The Jaben complaint read as follows:

'The undersigned complainant, being duly sworn, states:

'That he is a Special Agent of the Internal Revenue Service and, in the performance of the duties imposed on him by law, he has conducted an investigation of the Federal income tax liability of Max Jaben for the calendar year 1956, by examining the said taxpayer's tax return for the year 1956 and other years; by identifying and interviewing third parties with whom the said taxpayer did business; by consulting public and private records reflecting the said taxpayer's income; and by interviewing third

Page 222

persons having knowledge of the said taxpayer's financial condition.
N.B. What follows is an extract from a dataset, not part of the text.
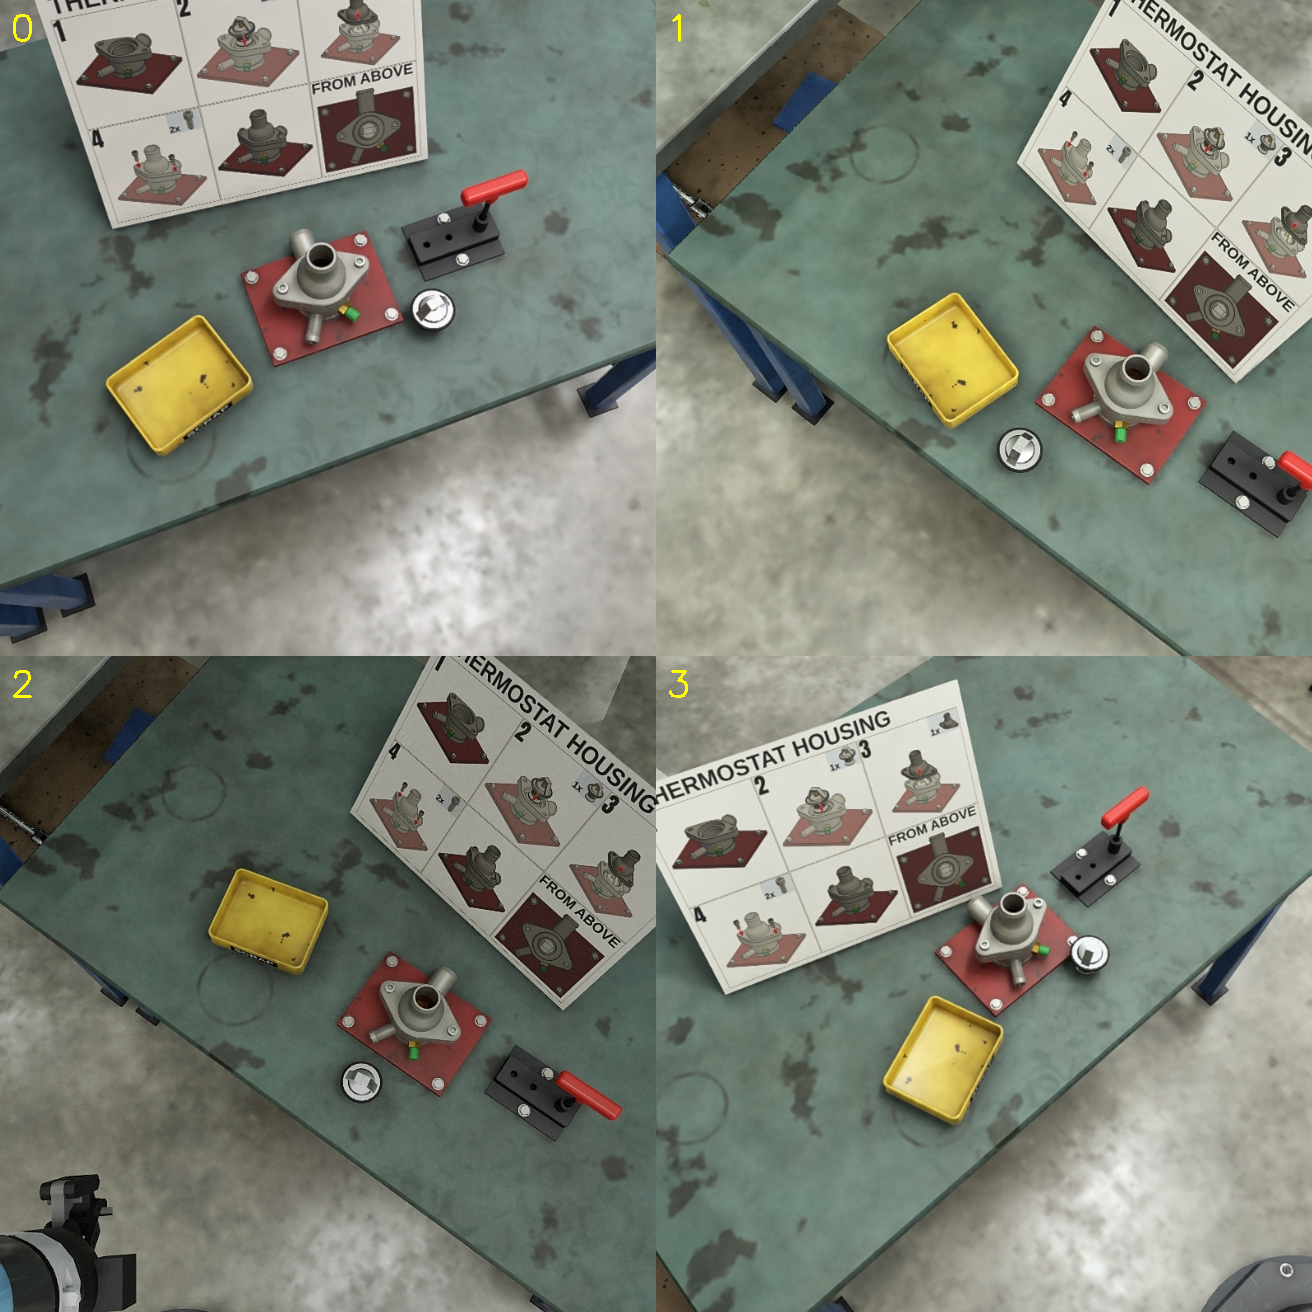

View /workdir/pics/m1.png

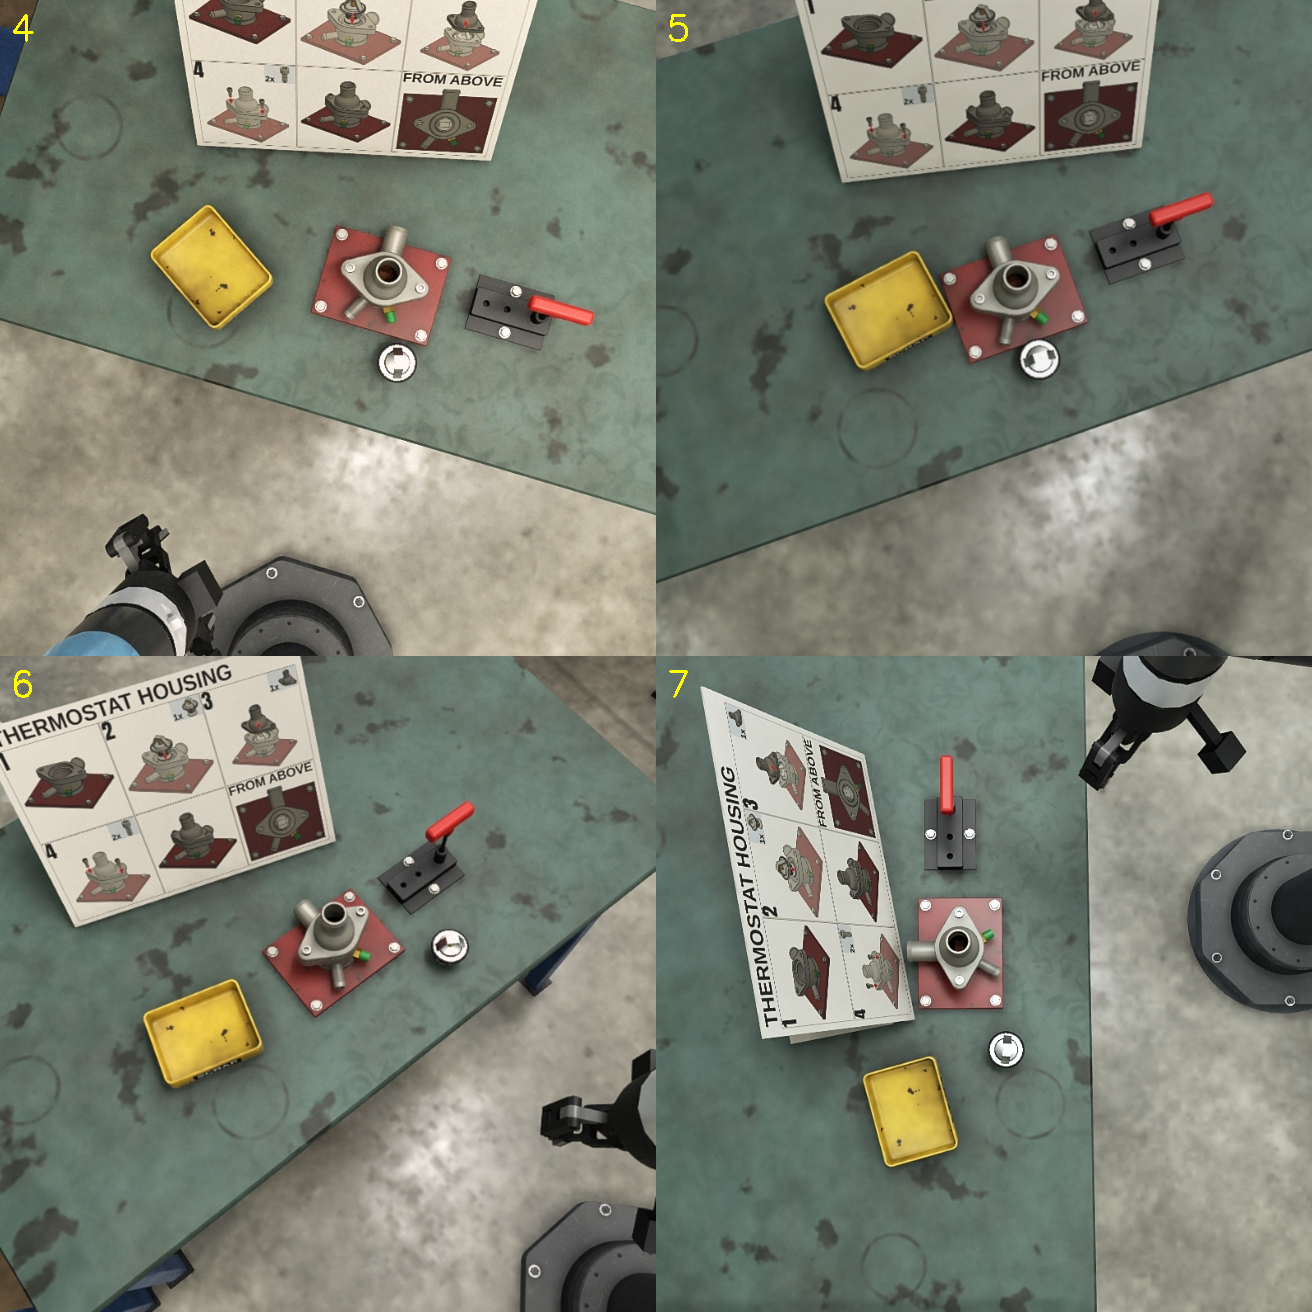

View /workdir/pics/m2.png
'That based on the aforesaid investigation, the complainant has personal knowledge that on or about the 16th day of April, 1957, at Kansas City, Missouri, in the Western District of Missouri, Max Jaben did unlawfully and wilfully attempt to evade and defeat the income taxes due and owing by him to the United States of America for the calendar year 1956, by filing and causing to be filed with the District Director of Internal Revenue for the District of Kansas City, Missouri, at Kansas City, Missouri, a false and fraudulent income tax return, wherein he stated that his taxable income for the calendar year 1956 was $17,665.31, and that the amount of tax due and owing thereon was the sum of $6,017.32, when in fact his taxable income for the...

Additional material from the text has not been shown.